President Claudia Sheinbaum Pardo at her daily mañanera (morning press conference), April 30, the day after the U.S. indicted 10 Mexican officials: During this event, she pushed back against the request for extradition, promising an internal investigation first.
Henry Romero/Reuters
As reported in the Monitor last week, the recent U.S. indictment of 10 Mexican officials poses a key test for President Claudia Sheinbaum Pardo: how best to balance pressures from its neighbor and largest trading partner with the domestic imperative to defend sovereignty – while also tackling cartel crime and serving justice for ordinary Mexicans?
More broadly, this development also tests both countries’ determination to collaboratively pursue legitimate shared interests in a way that stabilizes rather than further disrupts already-shaky economic, political, and security relations.
Last Thursday, President Sheinbaum said the U.S. request for extradition of the 10 officials did not provide enough evidence for arrests.
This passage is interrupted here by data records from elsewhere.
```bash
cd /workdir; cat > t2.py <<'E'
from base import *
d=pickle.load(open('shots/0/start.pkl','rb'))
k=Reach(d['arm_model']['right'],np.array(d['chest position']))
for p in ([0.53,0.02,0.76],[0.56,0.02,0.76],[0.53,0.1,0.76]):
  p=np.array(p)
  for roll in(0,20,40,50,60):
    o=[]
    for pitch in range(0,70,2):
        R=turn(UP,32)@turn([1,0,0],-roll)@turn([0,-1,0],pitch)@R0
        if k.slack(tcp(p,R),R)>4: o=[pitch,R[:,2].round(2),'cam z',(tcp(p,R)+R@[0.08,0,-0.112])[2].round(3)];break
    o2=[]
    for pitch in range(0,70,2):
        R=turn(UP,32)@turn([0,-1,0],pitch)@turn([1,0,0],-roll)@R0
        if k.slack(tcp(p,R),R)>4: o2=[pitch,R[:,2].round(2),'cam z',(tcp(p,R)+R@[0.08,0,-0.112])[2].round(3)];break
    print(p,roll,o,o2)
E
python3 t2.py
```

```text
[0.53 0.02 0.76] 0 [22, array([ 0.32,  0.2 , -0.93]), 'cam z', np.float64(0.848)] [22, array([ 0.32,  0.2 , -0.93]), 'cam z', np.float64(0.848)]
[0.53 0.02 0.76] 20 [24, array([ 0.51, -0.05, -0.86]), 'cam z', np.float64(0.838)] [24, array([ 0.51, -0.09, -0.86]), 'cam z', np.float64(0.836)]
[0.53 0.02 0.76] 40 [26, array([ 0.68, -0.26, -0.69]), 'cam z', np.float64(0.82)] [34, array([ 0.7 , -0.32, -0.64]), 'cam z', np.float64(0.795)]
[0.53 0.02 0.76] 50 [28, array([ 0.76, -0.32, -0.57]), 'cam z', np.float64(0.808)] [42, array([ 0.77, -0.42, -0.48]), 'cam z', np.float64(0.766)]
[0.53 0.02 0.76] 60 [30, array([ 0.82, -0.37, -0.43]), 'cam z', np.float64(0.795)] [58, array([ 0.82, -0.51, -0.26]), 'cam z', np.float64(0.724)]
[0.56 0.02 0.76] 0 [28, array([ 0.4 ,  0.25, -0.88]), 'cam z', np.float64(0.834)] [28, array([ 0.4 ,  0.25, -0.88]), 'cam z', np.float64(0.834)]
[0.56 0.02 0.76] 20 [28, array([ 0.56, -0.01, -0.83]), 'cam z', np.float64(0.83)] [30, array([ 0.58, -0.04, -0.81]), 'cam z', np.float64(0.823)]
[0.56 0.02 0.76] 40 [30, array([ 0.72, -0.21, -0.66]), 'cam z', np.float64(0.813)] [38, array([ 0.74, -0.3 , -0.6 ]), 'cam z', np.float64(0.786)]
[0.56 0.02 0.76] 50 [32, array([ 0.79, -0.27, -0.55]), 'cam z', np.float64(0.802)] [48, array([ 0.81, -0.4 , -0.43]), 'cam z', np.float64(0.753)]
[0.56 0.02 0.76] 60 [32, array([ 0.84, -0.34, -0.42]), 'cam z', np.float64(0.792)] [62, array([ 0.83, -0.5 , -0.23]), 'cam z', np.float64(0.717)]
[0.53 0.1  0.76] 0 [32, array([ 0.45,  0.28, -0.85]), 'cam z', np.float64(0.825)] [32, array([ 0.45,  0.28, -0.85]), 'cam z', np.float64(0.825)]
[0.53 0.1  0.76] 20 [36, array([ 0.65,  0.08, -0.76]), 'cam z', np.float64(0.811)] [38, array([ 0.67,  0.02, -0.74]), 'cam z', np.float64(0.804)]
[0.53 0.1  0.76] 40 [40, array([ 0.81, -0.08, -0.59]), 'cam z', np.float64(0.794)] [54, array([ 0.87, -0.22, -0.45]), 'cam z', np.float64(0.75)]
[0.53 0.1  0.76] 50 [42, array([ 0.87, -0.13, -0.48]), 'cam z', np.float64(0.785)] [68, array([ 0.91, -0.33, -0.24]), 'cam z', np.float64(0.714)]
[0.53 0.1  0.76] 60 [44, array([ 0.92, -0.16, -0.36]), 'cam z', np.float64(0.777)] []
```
Instead, she said, Mexican prosecutors would investigate the cases to determine evidence of criminality. Her declaration came in the wake of increasing unease after a roadway incident in late April pointed to CIA involvement inside Mexico.
The Trump administration has ramped up demands – including veiled military threats – to curb the flow of illegal drugs into the United States. Last year saw record-level fentanyl seizures, the extradition of dozens of alleged traffickers to the U.S., and increased intelligence sharing.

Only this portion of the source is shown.